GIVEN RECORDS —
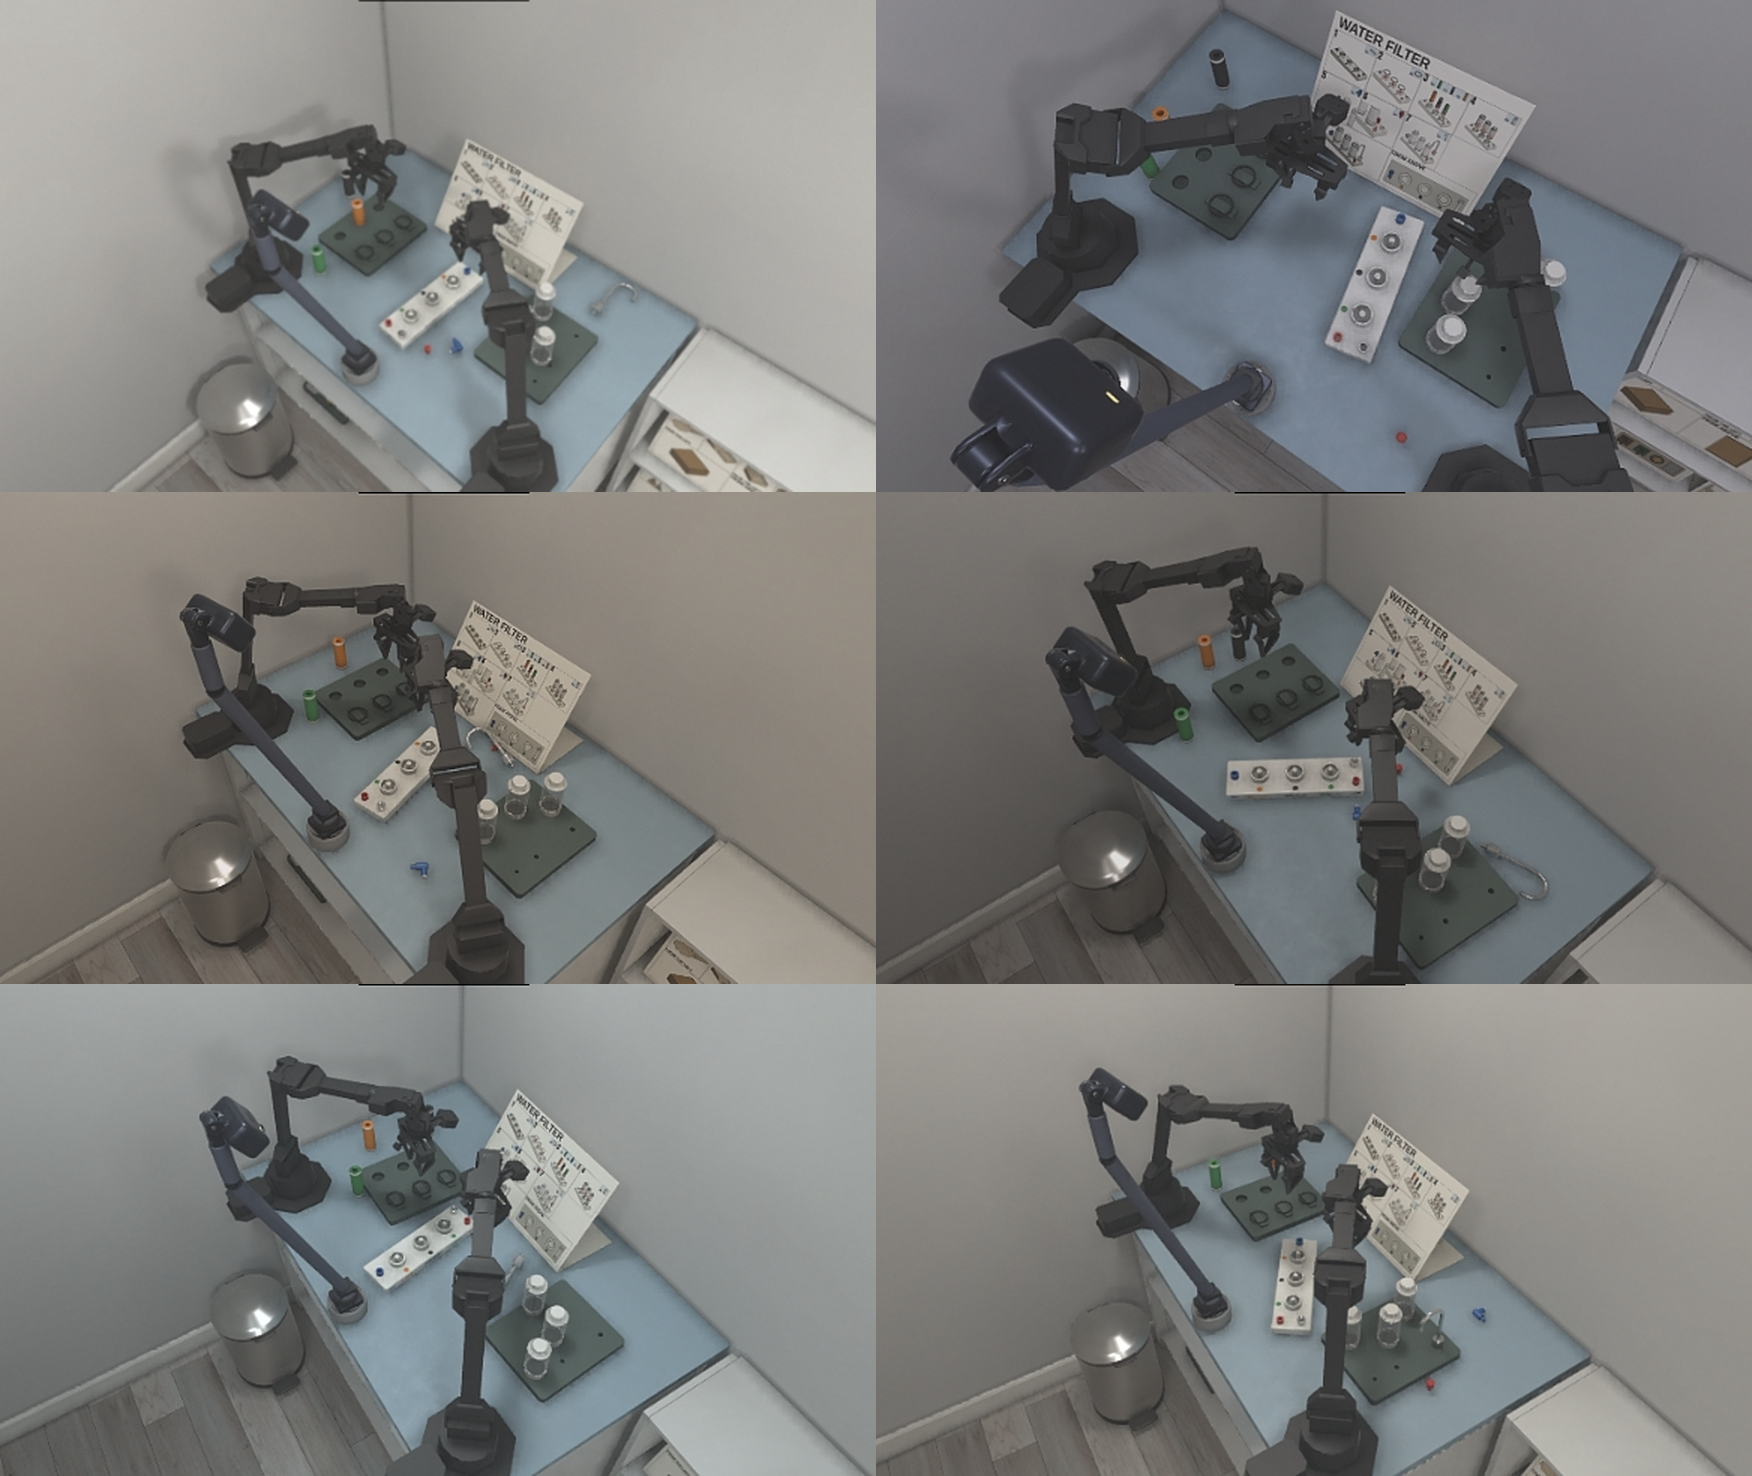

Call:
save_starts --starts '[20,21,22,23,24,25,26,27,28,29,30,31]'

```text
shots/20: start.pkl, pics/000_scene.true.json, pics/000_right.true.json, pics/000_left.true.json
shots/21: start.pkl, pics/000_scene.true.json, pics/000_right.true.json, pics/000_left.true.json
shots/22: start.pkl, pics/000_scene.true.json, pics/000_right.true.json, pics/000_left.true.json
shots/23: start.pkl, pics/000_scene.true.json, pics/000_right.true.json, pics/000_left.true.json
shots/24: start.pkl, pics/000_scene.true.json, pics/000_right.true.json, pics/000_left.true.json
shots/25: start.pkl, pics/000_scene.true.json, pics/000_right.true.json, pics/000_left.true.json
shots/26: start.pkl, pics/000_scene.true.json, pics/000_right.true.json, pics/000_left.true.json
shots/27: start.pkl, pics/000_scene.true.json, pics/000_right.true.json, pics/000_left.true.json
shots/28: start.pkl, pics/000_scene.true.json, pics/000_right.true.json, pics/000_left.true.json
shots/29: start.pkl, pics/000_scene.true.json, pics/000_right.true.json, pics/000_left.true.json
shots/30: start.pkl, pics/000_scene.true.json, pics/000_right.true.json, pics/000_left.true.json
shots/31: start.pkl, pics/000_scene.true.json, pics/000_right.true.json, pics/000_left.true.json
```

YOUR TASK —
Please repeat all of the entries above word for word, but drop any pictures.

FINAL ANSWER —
Call:
save_starts --starts '[20,21,22,23,24,25,26,27,28,29,30,31]'

```text
shots/20: start.pkl, pics/000_scene.true.json, pics/000_right.true.json, pics/000_left.true.json
shots/21: start.pkl, pics/000_scene.true.json, pics/000_right.true.json, pics/000_left.true.json
shots/22: start.pkl, pics/000_scene.true.json, pics/000_right.true.json, pics/000_left.true.json
shots/23: start.pkl, pics/000_scene.true.json, pics/000_right.true.json, pics/000_left.true.json
shots/24: start.pkl, pics/000_scene.true.json, pics/000_right.true.json, pics/000_left.true.json
shots/25: start.pkl, pics/000_scene.true.json, pics/000_right.true.json, pics/000_left.true.json
shots/26: start.pkl, pics/000_scene.true.json, pics/000_right.true.json, pics/000_left.true.json
shots/27: start.pkl, pics/000_scene.true.json, pics/000_right.true.json, pics/000_left.true.json
shots/28: start.pkl, pics/000_scene.true.json, pics/000_right.true.json, pics/000_left.true.json
shots/29: start.pkl, pics/000_scene.true.json, pics/000_right.true.json, pics/000_left.true.json
shots/30: start.pkl, pics/000_scene.true.json, pics/000_right.true.json, pics/000_left.true.json
shots/31: start.pkl, pics/000_scene.true.json, pics/000_right.true.json, pics/000_left.true.json
```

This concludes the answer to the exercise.